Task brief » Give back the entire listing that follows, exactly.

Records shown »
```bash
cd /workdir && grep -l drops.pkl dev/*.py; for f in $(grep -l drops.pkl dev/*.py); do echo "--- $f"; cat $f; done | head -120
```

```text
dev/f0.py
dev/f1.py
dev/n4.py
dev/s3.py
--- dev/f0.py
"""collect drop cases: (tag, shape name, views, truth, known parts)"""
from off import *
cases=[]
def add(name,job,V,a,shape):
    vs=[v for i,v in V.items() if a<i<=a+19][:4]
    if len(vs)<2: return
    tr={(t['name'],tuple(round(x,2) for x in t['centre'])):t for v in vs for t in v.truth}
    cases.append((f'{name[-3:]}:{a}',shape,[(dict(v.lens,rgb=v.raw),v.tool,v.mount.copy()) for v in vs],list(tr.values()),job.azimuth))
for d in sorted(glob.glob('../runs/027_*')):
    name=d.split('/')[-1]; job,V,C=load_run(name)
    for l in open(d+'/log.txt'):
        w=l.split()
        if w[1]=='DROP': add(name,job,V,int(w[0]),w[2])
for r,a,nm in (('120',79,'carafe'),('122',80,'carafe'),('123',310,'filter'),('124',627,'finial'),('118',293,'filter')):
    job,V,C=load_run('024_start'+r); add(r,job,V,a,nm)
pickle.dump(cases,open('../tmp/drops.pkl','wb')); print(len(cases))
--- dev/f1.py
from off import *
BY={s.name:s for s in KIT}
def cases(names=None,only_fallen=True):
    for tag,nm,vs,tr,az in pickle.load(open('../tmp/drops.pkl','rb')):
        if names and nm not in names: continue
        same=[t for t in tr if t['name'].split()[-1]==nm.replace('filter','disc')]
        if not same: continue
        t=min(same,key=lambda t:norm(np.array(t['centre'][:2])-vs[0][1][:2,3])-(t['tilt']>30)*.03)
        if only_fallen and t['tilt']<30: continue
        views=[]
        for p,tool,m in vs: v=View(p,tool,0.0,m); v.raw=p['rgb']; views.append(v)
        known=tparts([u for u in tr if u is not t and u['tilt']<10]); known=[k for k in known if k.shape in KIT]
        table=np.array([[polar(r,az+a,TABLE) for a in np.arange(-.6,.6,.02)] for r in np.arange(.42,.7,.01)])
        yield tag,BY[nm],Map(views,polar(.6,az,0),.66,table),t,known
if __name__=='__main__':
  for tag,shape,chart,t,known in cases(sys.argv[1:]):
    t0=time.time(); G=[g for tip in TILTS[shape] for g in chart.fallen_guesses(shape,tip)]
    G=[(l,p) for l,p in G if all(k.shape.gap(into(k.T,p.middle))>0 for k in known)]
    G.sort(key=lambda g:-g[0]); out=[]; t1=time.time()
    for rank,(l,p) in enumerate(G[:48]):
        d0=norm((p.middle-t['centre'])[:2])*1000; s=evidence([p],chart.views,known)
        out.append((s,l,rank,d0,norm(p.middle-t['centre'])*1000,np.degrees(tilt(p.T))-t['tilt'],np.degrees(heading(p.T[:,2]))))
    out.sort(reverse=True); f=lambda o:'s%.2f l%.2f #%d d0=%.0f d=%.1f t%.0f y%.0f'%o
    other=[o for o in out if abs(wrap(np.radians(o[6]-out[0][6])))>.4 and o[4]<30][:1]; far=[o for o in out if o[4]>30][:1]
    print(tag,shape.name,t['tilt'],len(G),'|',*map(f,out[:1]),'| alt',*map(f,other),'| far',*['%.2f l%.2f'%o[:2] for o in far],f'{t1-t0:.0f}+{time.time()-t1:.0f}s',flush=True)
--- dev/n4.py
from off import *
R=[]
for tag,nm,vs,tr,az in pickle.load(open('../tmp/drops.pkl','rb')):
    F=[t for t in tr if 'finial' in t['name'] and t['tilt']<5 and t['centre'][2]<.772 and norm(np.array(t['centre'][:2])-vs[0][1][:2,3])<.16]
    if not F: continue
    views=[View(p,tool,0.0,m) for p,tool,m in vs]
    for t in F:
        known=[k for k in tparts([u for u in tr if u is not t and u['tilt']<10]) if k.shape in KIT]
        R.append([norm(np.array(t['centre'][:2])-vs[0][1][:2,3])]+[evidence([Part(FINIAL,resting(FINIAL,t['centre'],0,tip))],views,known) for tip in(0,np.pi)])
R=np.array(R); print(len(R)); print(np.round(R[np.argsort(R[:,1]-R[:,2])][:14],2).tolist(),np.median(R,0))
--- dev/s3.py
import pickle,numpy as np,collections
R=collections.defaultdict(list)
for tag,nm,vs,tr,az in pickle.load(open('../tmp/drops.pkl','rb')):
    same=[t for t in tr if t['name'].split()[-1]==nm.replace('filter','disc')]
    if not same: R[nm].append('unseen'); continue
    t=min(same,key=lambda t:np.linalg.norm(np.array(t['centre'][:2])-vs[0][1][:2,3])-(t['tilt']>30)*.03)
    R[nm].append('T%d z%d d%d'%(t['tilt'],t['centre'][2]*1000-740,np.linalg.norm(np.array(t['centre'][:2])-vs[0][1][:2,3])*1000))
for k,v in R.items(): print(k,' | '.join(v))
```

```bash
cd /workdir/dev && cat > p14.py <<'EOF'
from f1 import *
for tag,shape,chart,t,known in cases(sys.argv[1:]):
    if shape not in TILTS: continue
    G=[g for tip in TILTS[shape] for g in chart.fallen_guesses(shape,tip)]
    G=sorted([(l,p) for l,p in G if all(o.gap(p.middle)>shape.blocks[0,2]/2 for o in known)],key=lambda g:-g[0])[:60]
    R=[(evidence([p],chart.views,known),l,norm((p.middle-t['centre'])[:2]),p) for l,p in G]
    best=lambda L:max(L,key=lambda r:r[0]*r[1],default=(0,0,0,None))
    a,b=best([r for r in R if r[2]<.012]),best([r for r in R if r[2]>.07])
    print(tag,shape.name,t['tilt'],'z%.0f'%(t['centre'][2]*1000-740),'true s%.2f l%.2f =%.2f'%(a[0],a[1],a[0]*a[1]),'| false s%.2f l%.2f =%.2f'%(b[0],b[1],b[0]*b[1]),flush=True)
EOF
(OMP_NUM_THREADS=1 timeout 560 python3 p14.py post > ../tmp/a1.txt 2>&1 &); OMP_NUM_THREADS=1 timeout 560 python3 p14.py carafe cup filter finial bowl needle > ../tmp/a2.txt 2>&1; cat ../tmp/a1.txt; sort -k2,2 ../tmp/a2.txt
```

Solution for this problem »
```bash
cd /workdir && grep -l drops.pkl dev/*.py; for f in $(grep -l drops.pkl dev/*.py); do echo "--- $f"; cat $f; done | head -120
```

```text
dev/f0.py
dev/f1.py
dev/n4.py
dev/s3.py
--- dev/f0.py
"""collect drop cases: (tag, shape name, views, truth, known parts)"""
from off import *
cases=[]
def add(name,job,V,a,shape):
    vs=[v for i,v in V.items() if a<i<=a+19][:4]
    if len(vs)<2: return
    tr={(t['name'],tuple(round(x,2) for x in t['centre'])):t for v in vs for t in v.truth}
    cases.append((f'{name[-3:]}:{a}',shape,[(dict(v.lens,rgb=v.raw),v.tool,v.mount.copy()) for v in vs],list(tr.values()),job.azimuth))
for d in sorted(glob.glob('../runs/027_*')):
    name=d.split('/')[-1]; job,V,C=load_run(name)
    for l in open(d+'/log.txt'):
        w=l.split()
        if w[1]=='DROP': add(name,job,V,int(w[0]),w[2])
for r,a,nm in (('120',79,'carafe'),('122',80,'carafe'),('123',310,'filter'),('124',627,'finial'),('118',293,'filter')):
    job,V,C=load_run('024_start'+r); add(r,job,V,a,nm)
pickle.dump(cases,open('../tmp/drops.pkl','wb')); print(len(cases))
--- dev/f1.py
from off import *
BY={s.name:s for s in KIT}
def cases(names=None,only_fallen=True):
    for tag,nm,vs,tr,az in pickle.load(open('../tmp/drops.pkl','rb')):
        if names and nm not in names: continue
        same=[t for t in tr if t['name'].split()[-1]==nm.replace('filter','disc')]
        if not same: continue
        t=min(same,key=lambda t:norm(np.array(t['centre'][:2])-vs[0][1][:2,3])-(t['tilt']>30)*.03)
        if only_fallen and t['tilt']<30: continue
        views=[]
        for p,tool,m in vs: v=View(p,tool,0.0,m); v.raw=p['rgb']; views.append(v)
        known=tparts([u for u in tr if u is not t and u['tilt']<10]); known=[k for k in known if k.shape in KIT]
        table=np.array([[polar(r,az+a,TABLE) for a in np.arange(-.6,.6,.02)] for r in np.arange(.42,.7,.01)])
        yield tag,BY[nm],Map(views,polar(.6,az,0),.66,table),t,known
if __name__=='__main__':
  for tag,shape,chart,t,known in cases(sys.argv[1:]):
    t0=time.time(); G=[g for tip in TILTS[shape] for g in chart.fallen_guesses(shape,tip)]
    G=[(l,p) for l,p in G if all(k.shape.gap(into(k.T,p.middle))>0 for k in known)]
    G.sort(key=lambda g:-g[0]); out=[]; t1=time.time()
    for rank,(l,p) in enumerate(G[:48]):
        d0=norm((p.middle-t['centre'])[:2])*1000; s=evidence([p],chart.views,known)
        out.append((s,l,rank,d0,norm(p.middle-t['centre'])*1000,np.degrees(tilt(p.T))-t['tilt'],np.degrees(heading(p.T[:,2]))))
    out.sort(reverse=True); f=lambda o:'s%.2f l%.2f #%d d0=%.0f d=%.1f t%.0f y%.0f'%o
    other=[o for o in out if abs(wrap(np.radians(o[6]-out[0][6])))>.4 and o[4]<30][:1]; far=[o for o in out if o[4]>30][:1]
    print(tag,shape.name,t['tilt'],len(G),'|',*map(f,out[:1]),'| alt',*map(f,other),'| far',*['%.2f l%.2f'%o[:2] for o in far],f'{t1-t0:.0f}+{time.time()-t1:.0f}s',flush=True)
--- dev/n4.py
from off import *
R=[]
for tag,nm,vs,tr,az in pickle.load(open('../tmp/drops.pkl','rb')):
    F=[t for t in tr if 'finial' in t['name'] and t['tilt']<5 and t['centre'][2]<.772 and norm(np.array(t['centre'][:2])-vs[0][1][:2,3])<.16]
    if not F: continue
    views=[View(p,tool,0.0,m) for p,tool,m in vs]
    for t in F:
        known=[k for k in tparts([u for u in tr if u is not t and u['tilt']<10]) if k.shape in KIT]
        R.append([norm(np.array(t['centre'][:2])-vs[0][1][:2,3])]+[evidence([Part(FINIAL,resting(FINIAL,t['centre'],0,tip))],views,known) for tip in(0,np.pi)])
R=np.array(R); print(len(R)); print(np.round(R[np.argsort(R[:,1]-R[:,2])][:14],2).tolist(),np.median(R,0))
--- dev/s3.py
import pickle,numpy as np,collections
R=collections.defaultdict(list)
for tag,nm,vs,tr,az in pickle.load(open('../tmp/drops.pkl','rb')):
    same=[t for t in tr if t['name'].split()[-1]==nm.replace('filter','disc')]
    if not same: R[nm].append('unseen'); continue
    t=min(same,key=lambda t:np.linalg.norm(np.array(t['centre'][:2])-vs[0][1][:2,3])-(t['tilt']>30)*.03)
    R[nm].append('T%d z%d d%d'%(t['tilt'],t['centre'][2]*1000-740,np.linalg.norm(np.array(t['centre'][:2])-vs[0][1][:2,3])*1000))
for k,v in R.items(): print(k,' | '.join(v))
```

```bash
cd /workdir/dev && cat > p14.py <<'EOF'
from f1 import *
for tag,shape,chart,t,known in cases(sys.argv[1:]):
    if shape not in TILTS: continue
    G=[g for tip in TILTS[shape] for g in chart.fallen_guesses(shape,tip)]
    G=sorted([(l,p) for l,p in G if all(o.gap(p.middle)>shape.blocks[0,2]/2 for o in known)],key=lambda g:-g[0])[:60]
    R=[(evidence([p],chart.views,known),l,norm((p.middle-t['centre'])[:2]),p) for l,p in G]
    best=lambda L:max(L,key=lambda r:r[0]*r[1],default=(0,0,0,None))
    a,b=best([r for r in R if r[2]<.012]),best([r for r in R if r[2]>.07])
    print(tag,shape.name,t['tilt'],'z%.0f'%(t['centre'][2]*1000-740),'true s%.2f l%.2f =%.2f'%(a[0],a[1],a[0]*a[1]),'| false s%.2f l%.2f =%.2f'%(b[0],b[1],b[0]*b[1]),flush=True)
EOF
(OMP_NUM_THREADS=1 timeout 560 python3 p14.py post > ../tmp/a1.txt 2>&1 &); OMP_NUM_THREADS=1 timeout 560 python3 p14.py carafe cup filter finial bowl needle > ../tmp/a2.txt 2>&1; cat ../tmp/a1.txt; sort -k2,2 ../tmp/a2.txt
```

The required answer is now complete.